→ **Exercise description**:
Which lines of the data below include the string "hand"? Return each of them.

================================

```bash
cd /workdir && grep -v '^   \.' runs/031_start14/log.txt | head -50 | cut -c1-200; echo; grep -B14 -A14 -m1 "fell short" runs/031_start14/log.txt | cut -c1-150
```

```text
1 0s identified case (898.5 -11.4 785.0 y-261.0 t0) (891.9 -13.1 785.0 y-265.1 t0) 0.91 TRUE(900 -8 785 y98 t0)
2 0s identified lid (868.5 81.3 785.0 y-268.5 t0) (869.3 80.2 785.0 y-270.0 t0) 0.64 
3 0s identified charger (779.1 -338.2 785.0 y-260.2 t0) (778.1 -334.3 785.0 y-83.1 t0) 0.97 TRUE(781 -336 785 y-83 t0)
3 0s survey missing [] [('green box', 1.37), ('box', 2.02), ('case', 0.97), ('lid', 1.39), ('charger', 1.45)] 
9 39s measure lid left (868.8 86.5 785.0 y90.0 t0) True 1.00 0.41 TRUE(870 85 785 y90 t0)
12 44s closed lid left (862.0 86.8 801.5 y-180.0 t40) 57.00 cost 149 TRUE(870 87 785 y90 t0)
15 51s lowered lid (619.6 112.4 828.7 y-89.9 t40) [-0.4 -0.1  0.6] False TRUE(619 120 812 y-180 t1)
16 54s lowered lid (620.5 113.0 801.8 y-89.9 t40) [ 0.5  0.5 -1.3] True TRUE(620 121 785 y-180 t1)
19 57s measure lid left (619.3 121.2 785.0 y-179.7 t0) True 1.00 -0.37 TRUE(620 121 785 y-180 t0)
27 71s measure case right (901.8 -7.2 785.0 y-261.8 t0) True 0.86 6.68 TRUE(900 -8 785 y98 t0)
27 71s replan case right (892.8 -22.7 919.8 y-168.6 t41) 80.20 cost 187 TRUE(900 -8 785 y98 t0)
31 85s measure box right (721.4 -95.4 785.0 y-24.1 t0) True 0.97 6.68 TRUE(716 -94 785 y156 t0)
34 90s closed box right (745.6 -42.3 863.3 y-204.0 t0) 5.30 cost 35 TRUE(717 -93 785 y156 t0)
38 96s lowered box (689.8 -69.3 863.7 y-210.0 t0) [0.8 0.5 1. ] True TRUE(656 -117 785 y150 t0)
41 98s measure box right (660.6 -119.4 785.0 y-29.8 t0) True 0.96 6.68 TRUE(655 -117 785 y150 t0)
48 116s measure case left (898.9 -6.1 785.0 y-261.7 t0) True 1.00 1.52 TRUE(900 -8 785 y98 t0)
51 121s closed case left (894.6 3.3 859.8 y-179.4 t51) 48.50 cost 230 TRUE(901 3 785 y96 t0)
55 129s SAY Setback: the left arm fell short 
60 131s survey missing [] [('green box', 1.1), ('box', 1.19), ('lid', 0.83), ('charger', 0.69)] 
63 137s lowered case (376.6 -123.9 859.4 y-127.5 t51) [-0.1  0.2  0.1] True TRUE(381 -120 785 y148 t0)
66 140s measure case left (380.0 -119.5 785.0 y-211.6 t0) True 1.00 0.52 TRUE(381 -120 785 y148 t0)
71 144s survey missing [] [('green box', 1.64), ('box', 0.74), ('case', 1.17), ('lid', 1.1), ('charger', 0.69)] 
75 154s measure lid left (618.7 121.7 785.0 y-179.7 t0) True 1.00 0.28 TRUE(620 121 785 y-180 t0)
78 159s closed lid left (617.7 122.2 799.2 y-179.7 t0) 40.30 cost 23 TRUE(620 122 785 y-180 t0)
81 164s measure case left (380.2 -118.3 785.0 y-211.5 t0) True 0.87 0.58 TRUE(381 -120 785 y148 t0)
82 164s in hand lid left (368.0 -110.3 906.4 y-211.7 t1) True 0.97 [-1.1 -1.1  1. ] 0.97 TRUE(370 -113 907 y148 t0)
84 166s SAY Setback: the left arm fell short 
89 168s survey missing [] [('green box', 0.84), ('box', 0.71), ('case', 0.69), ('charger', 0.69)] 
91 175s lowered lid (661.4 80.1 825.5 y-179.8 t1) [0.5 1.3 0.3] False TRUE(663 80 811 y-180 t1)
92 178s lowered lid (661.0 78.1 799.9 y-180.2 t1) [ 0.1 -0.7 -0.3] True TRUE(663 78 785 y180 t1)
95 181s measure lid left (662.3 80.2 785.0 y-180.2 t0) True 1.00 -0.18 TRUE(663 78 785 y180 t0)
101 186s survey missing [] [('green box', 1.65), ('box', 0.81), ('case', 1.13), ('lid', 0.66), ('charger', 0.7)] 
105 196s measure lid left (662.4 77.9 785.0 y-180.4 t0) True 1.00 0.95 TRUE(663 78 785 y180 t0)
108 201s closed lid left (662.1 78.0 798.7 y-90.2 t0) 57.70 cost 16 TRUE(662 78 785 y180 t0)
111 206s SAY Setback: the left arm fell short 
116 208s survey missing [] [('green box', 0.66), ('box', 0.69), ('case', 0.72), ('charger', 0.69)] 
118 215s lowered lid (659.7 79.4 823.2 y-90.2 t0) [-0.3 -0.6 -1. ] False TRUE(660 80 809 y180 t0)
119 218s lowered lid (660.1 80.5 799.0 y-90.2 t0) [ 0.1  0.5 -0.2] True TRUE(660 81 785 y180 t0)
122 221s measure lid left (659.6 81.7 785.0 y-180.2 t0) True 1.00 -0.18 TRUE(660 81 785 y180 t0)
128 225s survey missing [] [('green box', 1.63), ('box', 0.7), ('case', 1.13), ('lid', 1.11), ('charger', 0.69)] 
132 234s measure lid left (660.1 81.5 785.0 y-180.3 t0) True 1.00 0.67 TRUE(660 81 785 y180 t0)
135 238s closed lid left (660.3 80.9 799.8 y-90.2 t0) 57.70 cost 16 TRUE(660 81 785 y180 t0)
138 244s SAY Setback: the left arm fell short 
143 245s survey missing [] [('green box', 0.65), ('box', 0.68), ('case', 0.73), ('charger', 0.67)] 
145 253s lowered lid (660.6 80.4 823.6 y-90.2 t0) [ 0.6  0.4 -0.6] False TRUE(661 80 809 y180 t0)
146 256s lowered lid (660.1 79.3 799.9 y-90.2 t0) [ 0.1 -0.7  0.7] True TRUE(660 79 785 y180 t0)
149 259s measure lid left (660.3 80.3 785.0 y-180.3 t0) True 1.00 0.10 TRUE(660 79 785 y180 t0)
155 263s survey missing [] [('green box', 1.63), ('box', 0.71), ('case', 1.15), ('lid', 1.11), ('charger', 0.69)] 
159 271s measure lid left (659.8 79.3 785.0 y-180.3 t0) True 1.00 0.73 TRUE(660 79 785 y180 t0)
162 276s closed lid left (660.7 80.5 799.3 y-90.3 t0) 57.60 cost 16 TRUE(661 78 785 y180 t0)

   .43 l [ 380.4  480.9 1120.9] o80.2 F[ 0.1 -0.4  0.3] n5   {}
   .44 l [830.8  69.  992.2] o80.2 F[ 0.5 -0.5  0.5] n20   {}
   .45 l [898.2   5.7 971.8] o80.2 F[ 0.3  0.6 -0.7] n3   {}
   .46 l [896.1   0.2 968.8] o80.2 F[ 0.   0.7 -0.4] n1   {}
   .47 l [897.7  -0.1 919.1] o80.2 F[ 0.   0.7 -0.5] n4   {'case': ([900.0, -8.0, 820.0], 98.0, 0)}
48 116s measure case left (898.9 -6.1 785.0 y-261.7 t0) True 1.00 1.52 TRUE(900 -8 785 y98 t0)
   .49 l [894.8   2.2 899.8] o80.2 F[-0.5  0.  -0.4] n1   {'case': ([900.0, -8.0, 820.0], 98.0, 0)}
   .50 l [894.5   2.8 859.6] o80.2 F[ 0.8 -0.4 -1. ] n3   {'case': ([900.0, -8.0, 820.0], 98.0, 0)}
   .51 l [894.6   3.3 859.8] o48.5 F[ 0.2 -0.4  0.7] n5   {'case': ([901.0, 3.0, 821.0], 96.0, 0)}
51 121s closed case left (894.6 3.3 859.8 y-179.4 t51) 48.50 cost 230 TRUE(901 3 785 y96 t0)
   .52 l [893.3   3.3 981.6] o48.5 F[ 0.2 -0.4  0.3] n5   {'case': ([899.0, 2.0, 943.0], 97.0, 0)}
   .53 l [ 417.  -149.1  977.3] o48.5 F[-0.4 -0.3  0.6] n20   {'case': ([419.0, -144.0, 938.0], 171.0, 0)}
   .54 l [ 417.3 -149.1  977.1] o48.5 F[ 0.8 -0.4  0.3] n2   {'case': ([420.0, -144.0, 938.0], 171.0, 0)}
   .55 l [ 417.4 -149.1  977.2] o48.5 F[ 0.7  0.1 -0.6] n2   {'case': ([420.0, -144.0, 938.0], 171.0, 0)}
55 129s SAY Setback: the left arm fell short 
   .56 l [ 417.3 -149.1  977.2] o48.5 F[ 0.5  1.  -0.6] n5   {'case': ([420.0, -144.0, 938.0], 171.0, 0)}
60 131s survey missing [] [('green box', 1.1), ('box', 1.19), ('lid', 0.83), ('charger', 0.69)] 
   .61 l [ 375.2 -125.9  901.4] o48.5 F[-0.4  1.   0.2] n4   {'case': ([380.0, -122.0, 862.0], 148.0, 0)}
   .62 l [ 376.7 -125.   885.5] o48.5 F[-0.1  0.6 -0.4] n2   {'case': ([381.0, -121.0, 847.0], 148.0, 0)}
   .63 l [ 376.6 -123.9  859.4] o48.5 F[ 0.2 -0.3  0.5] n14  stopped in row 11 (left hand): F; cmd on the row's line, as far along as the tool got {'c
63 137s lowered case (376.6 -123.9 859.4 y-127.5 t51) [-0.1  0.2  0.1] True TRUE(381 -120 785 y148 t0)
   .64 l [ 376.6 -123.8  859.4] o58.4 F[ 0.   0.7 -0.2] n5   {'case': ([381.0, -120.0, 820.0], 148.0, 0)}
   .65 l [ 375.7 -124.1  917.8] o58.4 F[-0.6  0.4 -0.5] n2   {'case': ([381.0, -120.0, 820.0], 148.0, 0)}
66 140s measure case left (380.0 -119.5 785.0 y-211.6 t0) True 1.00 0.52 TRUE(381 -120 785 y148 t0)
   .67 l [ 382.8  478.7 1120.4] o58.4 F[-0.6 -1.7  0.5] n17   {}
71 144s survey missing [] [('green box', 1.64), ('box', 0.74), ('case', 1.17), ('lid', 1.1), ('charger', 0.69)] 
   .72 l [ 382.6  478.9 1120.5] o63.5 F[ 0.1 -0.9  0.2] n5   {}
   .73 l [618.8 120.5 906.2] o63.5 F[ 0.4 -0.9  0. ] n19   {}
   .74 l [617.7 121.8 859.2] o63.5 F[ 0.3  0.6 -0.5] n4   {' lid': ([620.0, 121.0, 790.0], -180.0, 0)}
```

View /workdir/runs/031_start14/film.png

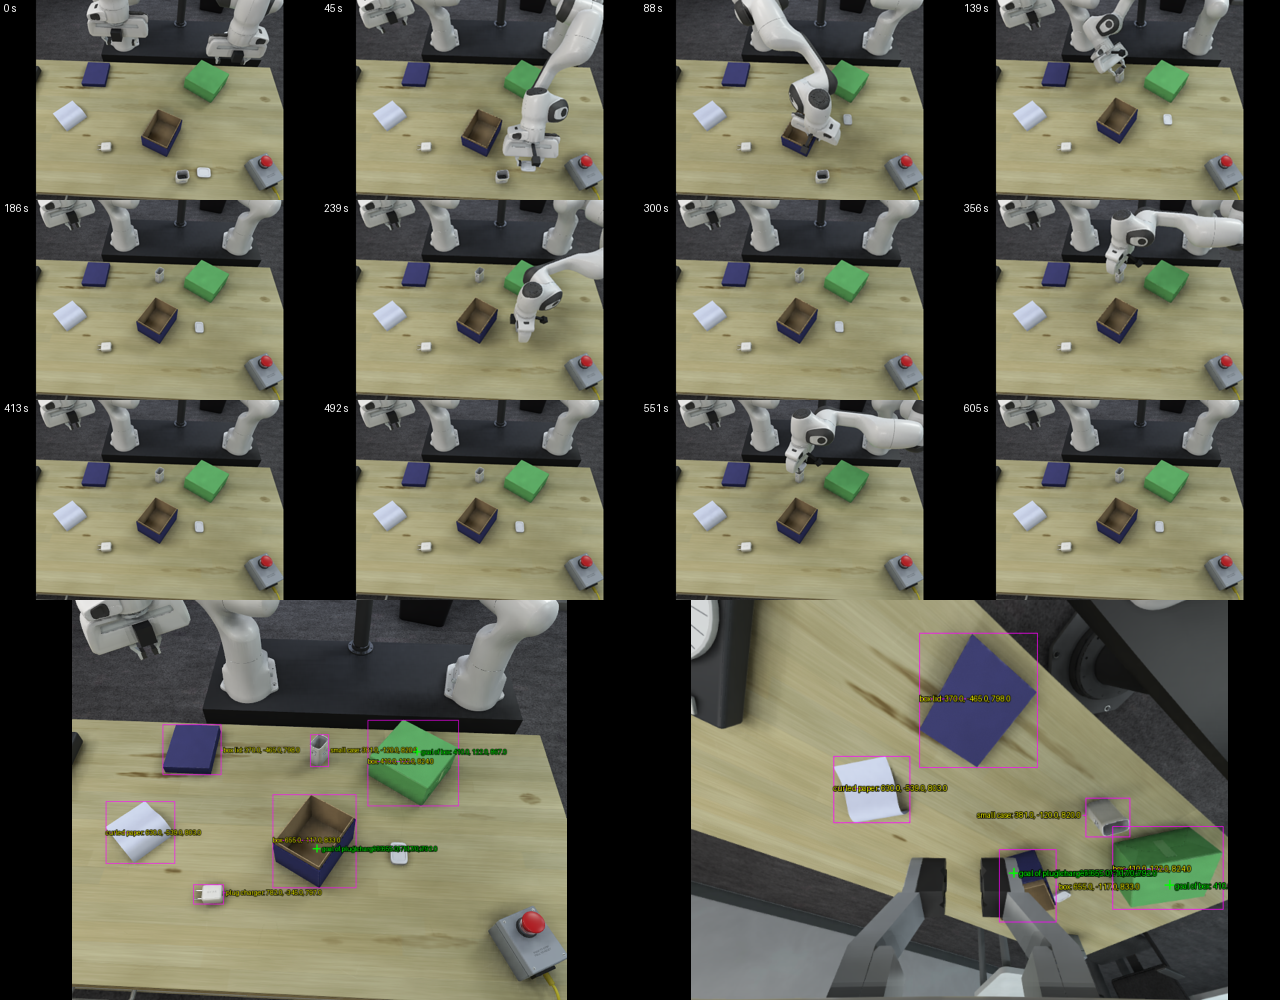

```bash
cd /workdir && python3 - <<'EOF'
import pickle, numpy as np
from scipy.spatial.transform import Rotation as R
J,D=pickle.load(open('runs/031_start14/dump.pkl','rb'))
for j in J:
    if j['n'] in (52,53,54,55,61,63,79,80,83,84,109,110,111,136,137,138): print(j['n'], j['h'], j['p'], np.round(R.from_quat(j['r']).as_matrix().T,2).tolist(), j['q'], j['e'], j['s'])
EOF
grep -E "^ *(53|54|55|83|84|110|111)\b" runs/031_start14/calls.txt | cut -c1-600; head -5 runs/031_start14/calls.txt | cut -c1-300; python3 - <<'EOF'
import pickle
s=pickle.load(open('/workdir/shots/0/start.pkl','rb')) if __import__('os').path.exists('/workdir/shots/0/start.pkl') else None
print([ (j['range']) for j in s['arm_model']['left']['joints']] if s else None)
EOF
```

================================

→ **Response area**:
82 164s in hand lid left (368.0 -110.3 906.4 y-211.7 t1) True 0.97 [-1.1 -1.1  1. ] 0.97 TRUE(370 -113 907 y148 t0)
   .63 l [ 376.6 -123.9  859.4] o48.5 F[ 0.2 -0.3  0.5] n14  stopped in row 11 (left hand): F; cmd on the row's line, as far along as the tool got {'c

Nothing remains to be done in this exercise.